Norden structures on cotangent bundles

TL;DR

This paper explores how Norden structures on manifolds extend to their cotangent bundles, demonstrating that certain geometric properties are preserved or enhanced in the cotangent bundle context.

Contribution

It proves that cotangent bundles of complex Norden manifolds inherit Norden structures, and establishes conditions under which these structures are integrable or Kähler Norden flat.

Findings

Cotangent bundle of a complex Norden manifold admits a Norden structure.

If the original manifold has a flat natural connection, the cotangent bundle's structure is integrable.
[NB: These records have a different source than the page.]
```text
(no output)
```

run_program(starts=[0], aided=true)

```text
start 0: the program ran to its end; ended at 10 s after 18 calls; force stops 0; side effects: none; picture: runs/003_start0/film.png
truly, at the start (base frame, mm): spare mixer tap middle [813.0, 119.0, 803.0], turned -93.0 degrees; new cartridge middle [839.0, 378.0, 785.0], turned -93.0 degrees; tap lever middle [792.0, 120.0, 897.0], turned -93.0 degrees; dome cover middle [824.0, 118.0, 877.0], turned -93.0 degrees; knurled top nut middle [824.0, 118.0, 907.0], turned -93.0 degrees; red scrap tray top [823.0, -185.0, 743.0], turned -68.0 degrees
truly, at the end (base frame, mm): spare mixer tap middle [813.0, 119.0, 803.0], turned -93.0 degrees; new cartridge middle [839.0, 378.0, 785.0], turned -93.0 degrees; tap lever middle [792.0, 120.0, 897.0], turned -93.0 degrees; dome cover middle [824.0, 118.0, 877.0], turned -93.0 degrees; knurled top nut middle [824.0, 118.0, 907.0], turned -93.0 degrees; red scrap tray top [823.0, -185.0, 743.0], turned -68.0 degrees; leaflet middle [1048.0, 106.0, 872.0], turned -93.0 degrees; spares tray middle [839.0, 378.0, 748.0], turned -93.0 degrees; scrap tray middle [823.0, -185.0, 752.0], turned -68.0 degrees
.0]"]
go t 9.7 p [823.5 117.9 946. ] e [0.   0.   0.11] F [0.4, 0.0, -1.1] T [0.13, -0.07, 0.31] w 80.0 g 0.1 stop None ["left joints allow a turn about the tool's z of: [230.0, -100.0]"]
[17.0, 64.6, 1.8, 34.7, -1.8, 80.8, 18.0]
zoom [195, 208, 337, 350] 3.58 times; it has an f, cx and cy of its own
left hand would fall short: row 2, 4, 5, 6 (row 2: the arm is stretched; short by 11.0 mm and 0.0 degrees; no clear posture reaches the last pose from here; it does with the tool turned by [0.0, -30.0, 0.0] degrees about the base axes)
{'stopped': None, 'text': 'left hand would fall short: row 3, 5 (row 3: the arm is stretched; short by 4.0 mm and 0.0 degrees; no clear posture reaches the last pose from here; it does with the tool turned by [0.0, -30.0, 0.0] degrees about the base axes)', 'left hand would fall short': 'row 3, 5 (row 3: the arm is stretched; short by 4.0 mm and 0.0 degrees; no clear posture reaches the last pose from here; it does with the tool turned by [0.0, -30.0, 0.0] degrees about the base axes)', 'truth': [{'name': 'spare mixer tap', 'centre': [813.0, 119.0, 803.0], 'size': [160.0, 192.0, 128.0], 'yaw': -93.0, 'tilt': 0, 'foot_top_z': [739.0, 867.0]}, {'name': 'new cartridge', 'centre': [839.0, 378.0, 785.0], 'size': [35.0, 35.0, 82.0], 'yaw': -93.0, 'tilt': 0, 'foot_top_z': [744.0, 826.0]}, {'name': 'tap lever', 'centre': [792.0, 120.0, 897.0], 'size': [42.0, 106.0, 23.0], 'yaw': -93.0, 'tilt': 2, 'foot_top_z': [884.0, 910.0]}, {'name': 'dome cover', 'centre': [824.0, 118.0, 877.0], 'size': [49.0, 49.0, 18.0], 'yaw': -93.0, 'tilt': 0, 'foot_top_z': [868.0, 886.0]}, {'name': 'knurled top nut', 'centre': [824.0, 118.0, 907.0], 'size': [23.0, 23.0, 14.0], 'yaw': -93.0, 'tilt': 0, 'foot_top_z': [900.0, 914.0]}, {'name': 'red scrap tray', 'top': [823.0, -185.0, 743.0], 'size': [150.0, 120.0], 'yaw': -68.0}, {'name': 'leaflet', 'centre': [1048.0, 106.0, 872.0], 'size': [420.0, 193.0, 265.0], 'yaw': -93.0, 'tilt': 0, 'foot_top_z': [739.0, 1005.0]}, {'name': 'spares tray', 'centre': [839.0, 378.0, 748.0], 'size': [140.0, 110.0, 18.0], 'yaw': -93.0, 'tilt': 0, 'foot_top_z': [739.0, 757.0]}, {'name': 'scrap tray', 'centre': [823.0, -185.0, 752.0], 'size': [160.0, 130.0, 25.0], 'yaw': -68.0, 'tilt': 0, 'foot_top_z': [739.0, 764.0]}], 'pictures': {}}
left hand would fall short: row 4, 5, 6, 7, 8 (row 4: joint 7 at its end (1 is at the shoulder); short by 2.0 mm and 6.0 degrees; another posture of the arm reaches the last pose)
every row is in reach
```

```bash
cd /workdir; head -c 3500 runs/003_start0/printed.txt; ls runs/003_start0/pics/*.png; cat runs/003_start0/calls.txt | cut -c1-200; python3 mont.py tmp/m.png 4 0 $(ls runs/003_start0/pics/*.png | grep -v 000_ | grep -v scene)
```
Kähler Norden flatness is preserved in the cotangent bundle under certain conditions.

Abstract

We study prolongation of Norden structures on manifolds to their generalized tangent bundles and to their cotangent bundles. In particular, by using methods of generalized geometry, we prove that the cotangent bundle of a complex Norden manifold $(M,J,g)$ admits a structure of Norden manifold, $(T^{\star}(M),\tilde J, \tilde g)$. Moreover if $(M,J,g)$ has flat natural canonical connection then $\tilde J$ is integrable, that is $(T^{\star}(M),\tilde J, \tilde g)$ is a complex Norden manifold. Finally we prove that if $(M,J,g)$ is K\"ahler Norden flat then $(T^{\star}(M),\tilde J, \tilde g)$ is K\"ahler Norden flat.